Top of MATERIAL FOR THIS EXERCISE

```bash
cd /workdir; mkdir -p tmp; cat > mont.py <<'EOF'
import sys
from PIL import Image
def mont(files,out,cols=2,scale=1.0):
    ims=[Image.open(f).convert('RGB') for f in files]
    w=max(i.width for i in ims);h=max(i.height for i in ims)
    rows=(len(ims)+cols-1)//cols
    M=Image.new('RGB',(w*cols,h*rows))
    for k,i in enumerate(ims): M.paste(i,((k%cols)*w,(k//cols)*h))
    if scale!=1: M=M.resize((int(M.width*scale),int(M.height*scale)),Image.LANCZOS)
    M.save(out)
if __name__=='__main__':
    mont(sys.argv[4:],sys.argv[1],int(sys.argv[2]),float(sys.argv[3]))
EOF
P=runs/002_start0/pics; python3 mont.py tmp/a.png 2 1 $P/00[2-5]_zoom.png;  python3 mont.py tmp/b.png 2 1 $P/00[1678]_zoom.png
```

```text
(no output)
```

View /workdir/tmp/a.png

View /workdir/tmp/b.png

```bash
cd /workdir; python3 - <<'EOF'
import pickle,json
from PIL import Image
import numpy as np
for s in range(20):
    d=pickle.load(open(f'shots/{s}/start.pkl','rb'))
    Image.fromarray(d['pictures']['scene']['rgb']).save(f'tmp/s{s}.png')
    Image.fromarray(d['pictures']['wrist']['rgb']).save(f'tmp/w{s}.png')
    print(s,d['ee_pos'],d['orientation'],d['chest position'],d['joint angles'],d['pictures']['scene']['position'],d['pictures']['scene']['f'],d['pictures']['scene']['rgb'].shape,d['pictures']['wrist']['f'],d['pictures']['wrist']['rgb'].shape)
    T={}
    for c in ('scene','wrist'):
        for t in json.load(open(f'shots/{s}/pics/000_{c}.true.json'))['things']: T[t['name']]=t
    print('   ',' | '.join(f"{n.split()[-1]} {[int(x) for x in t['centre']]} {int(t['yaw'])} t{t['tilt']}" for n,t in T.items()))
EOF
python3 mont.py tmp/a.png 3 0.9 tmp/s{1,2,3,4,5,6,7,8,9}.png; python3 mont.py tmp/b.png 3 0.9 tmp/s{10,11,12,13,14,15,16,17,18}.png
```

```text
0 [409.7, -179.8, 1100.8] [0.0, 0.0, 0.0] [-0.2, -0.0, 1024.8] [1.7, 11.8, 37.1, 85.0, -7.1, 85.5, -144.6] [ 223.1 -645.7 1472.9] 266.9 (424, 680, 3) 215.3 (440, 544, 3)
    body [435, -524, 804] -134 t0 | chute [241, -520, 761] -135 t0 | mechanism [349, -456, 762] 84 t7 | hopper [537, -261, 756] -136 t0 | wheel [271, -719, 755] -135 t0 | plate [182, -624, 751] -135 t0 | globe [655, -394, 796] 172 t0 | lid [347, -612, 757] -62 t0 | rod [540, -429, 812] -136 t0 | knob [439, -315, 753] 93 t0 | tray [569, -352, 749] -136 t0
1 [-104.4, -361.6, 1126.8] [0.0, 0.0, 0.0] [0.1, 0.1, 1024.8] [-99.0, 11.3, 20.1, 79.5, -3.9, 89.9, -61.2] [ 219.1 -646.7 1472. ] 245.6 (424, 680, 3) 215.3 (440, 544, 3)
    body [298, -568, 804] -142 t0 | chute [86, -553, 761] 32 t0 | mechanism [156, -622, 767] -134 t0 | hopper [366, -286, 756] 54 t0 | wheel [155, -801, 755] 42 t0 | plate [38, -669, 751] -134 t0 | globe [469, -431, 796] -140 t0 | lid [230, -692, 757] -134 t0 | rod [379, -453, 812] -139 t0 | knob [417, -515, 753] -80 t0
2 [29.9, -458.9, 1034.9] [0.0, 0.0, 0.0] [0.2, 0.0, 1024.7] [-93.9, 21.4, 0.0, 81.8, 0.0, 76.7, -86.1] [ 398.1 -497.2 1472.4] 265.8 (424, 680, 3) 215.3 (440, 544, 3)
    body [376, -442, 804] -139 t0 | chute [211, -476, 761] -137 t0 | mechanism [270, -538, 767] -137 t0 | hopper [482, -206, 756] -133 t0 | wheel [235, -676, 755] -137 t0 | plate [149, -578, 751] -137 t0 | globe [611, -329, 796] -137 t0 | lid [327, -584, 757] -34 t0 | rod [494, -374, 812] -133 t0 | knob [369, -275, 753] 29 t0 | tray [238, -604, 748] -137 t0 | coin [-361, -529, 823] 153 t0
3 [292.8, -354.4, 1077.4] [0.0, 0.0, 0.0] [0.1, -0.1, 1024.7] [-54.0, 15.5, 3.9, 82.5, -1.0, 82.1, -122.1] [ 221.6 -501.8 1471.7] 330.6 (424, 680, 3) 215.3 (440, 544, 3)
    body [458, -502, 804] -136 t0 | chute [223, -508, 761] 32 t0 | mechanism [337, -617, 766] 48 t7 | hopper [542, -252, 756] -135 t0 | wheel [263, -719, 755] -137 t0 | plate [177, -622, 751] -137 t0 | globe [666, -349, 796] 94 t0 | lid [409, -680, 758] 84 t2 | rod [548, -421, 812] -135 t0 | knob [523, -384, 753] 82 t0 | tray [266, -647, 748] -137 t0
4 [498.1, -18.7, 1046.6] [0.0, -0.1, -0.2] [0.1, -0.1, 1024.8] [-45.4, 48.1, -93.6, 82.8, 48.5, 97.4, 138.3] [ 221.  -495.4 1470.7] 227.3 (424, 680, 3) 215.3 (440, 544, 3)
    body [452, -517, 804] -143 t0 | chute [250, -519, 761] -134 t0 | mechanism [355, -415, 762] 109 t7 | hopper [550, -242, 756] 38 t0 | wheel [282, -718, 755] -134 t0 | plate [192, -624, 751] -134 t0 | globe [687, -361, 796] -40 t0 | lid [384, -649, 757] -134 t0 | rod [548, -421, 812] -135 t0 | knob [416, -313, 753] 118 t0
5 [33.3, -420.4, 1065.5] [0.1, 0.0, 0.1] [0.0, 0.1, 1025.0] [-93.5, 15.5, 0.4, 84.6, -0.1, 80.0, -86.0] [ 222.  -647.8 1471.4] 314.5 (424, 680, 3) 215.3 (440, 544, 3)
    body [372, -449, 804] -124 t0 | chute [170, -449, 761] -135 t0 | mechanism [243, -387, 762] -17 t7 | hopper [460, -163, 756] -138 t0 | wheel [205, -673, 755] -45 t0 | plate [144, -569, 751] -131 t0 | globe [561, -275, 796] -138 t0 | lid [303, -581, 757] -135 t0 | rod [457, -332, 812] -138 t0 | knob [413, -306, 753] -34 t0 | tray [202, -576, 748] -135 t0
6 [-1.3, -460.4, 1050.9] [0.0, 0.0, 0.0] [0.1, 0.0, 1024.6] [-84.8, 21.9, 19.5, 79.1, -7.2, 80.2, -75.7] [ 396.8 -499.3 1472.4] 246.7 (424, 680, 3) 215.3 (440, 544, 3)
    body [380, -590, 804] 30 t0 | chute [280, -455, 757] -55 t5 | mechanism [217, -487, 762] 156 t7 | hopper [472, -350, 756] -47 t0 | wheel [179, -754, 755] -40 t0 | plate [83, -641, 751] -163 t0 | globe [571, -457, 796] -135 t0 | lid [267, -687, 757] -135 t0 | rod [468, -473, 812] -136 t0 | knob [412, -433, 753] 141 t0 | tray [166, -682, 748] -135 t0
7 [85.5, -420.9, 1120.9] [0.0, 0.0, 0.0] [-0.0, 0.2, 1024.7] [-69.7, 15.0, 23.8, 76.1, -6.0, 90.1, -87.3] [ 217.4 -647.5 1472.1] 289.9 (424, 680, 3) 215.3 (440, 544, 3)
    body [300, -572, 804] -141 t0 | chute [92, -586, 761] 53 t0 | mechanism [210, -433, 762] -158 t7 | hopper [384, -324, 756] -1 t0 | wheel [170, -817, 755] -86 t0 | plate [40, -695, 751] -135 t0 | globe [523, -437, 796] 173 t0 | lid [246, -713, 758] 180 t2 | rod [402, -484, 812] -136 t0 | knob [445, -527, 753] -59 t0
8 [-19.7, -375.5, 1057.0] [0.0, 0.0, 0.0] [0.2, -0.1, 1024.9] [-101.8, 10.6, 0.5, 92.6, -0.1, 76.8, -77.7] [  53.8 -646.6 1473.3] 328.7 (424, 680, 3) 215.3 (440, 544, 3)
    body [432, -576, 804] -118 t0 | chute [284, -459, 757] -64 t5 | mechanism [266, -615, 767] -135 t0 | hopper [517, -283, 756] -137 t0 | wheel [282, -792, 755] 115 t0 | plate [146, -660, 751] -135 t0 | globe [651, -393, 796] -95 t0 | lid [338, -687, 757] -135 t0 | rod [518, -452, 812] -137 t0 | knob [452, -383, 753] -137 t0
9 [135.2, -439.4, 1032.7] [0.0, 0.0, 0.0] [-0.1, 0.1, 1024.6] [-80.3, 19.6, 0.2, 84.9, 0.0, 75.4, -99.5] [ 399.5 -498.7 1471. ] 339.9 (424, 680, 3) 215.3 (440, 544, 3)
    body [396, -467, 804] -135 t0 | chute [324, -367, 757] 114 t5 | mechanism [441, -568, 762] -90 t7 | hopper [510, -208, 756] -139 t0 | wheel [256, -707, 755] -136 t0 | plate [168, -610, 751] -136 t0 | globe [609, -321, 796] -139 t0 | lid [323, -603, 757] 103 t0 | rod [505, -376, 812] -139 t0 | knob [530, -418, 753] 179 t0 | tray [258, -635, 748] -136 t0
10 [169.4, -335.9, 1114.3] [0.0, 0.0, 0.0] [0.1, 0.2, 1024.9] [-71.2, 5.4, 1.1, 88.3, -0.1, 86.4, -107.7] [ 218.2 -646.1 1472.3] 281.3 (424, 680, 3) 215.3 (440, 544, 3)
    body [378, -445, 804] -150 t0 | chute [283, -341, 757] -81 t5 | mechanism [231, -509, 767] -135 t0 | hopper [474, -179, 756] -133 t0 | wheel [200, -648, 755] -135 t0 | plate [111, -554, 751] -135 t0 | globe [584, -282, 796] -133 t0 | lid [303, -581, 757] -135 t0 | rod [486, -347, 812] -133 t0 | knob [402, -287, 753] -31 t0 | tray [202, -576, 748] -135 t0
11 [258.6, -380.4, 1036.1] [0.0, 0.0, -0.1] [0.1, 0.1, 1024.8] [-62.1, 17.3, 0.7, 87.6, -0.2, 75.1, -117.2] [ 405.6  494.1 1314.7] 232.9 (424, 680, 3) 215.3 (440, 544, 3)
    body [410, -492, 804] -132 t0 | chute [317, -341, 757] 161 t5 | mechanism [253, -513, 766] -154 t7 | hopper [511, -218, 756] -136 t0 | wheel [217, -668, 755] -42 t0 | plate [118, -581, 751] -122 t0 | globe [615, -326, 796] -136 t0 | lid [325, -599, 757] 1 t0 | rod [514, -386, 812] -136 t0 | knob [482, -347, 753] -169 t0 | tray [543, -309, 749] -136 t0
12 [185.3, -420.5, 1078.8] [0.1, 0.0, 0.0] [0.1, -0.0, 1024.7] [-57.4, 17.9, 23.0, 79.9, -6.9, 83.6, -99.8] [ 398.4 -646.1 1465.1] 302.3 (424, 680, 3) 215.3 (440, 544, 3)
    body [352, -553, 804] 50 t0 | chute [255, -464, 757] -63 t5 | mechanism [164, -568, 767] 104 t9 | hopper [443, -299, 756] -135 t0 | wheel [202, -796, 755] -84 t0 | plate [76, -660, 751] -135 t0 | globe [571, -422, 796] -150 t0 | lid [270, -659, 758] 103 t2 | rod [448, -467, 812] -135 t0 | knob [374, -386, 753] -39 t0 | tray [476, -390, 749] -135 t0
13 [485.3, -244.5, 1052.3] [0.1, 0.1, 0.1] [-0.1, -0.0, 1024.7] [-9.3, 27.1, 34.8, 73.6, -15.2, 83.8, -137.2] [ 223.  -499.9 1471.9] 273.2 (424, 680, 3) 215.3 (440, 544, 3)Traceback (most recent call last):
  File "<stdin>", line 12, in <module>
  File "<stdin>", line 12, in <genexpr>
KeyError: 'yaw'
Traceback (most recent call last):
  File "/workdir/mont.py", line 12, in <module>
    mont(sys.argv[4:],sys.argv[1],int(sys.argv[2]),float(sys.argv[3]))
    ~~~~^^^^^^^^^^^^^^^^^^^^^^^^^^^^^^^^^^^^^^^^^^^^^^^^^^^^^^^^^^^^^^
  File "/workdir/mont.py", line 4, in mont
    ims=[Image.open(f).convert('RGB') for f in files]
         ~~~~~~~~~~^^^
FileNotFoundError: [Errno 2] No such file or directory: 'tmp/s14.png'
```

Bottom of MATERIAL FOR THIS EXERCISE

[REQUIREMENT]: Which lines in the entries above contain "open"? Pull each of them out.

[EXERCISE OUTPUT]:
    ims=[Image.open(f).convert('RGB') for f in files]
    d=pickle.load(open(f'shots/{s}/start.pkl','rb'))
        for t in json.load(open(f'shots/{s}/pics/000_{c}.true.json'))['things']: T[t['name']]=t
    ims=[Image.open(f).convert('RGB') for f in files]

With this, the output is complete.